Abschreckung nutzt sich ab

  • Die Klagewellen der Musikindustrie laufen ins Leere

    Die internationale Musikindustrie hat derzeit zwei besonders schmerzhafte Tiefschläge zu verkraften. Erstens nimmt die Zahl der Tauschbörsennutzer trotz der vor allem in den USA nicht abebben wollenden Klagewellen wieder zu. Und zweitens kursieren derzeit zwei wichtige Umsatzbringer schon vor ihrer offiziellen Veröffentlichung im Netz.


    Sowohl die neue Eminem-CD "Encore" als auch das nagelneue U2-Album "How to Dismantle an Atomic Bomb" sind bereits über die einschlägigen Tauschbörsen zu haben. Musiker, Management und Plattenfirmen planen jetzt, die Veröffentlichung der beiden äußerst umsatzträchtigen Werke vorzuziehen.

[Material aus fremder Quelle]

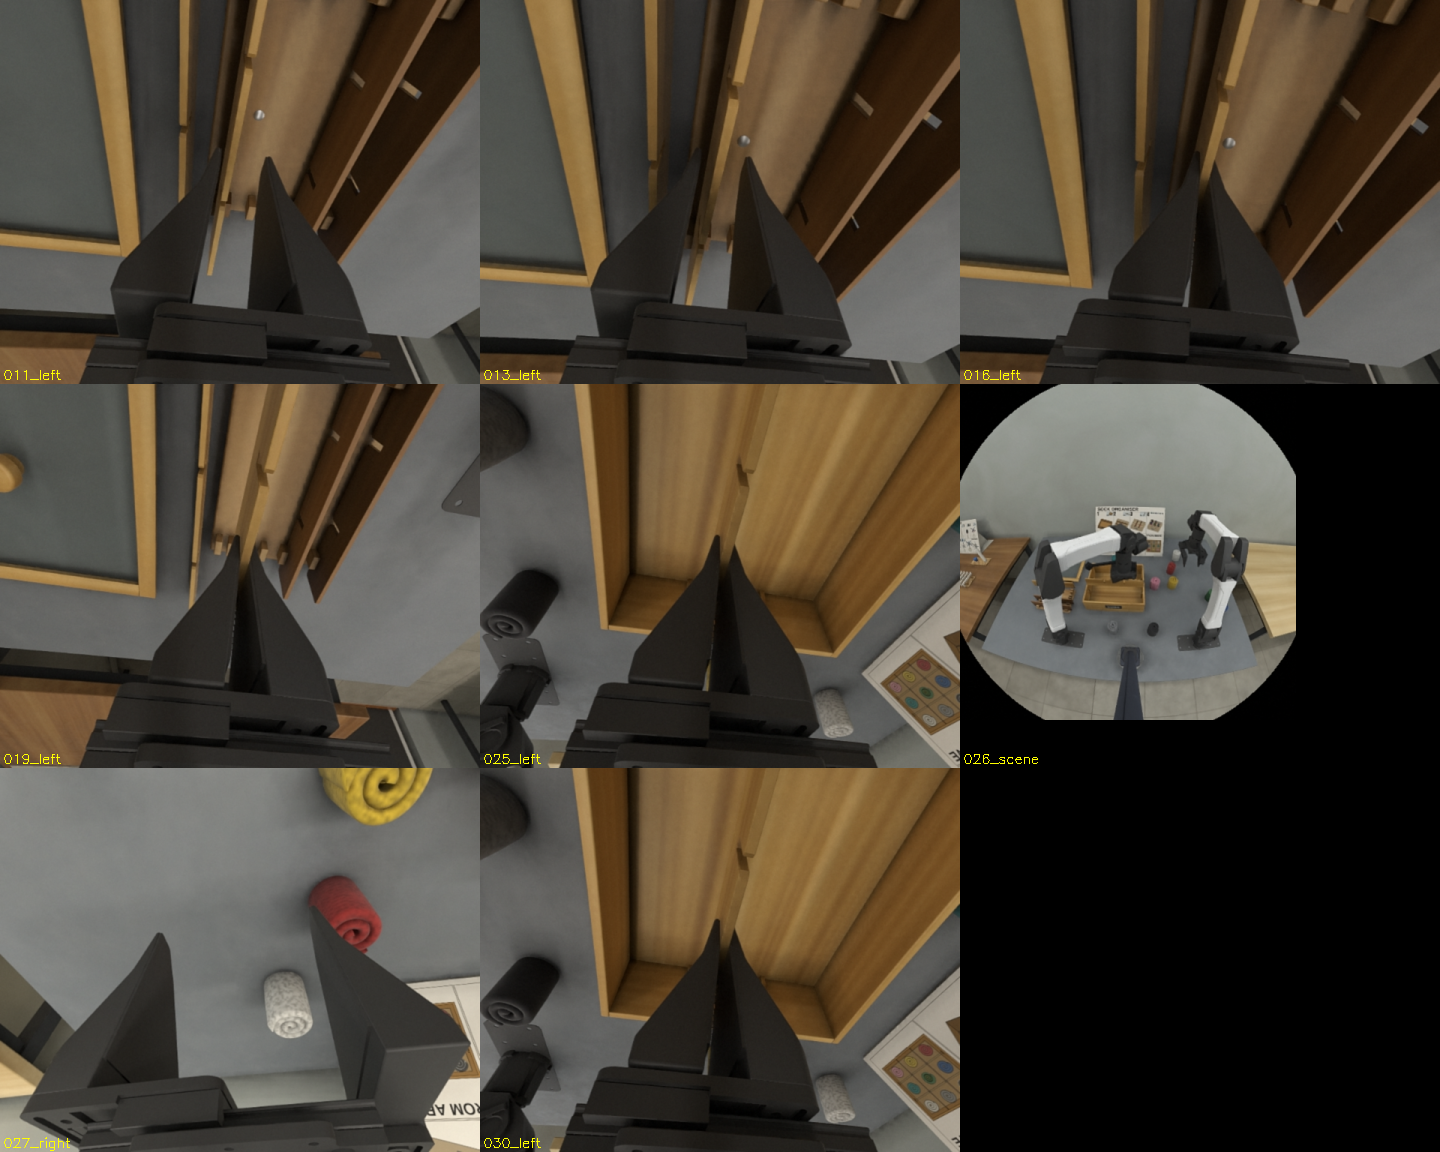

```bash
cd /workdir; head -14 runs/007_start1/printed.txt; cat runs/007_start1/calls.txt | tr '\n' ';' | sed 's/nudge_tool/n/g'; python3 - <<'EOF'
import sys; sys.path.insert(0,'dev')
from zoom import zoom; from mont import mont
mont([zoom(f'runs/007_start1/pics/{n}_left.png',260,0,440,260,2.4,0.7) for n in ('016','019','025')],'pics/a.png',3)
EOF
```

    Die Marketingmaschine wird angeworfen


    Bevor umsatzträchtige Bands ein neues Album auf den Markt werfen, wird eine groß angelegte Marketingkampagne gestartet. Musik ist eben ein Produkt, das massiv beworben werden will, soll es sich massiv verkaufen. Plattenfirma und Künstler wollen sicherstellen, dass auch der allerletzte Musikfan erfährt, wie "sensationell gut" das neue Album der XYZ-Band ist, sowie wann, wie und wo er das "geniale" Album käuflich erwerben kann.

    Es werden Anzeigen in Musikzeitschriften geschaltet, die Band-Webseite bekommt ein Update, Pressetermine werden anberaumt, Interviewtermine sind verfügbar, und die Band tourt durch die wichtigsten einschlägigen Fernsehsendungen, um ihre neue CD zu promoten. Im Falle der neuesten CD der irischen Altherren-Erfolgsrocker von U2 wurde diese nicht gerade billige PR-Kampagne noch um einige Umdrehungen höher als sonst üblich geschraubt.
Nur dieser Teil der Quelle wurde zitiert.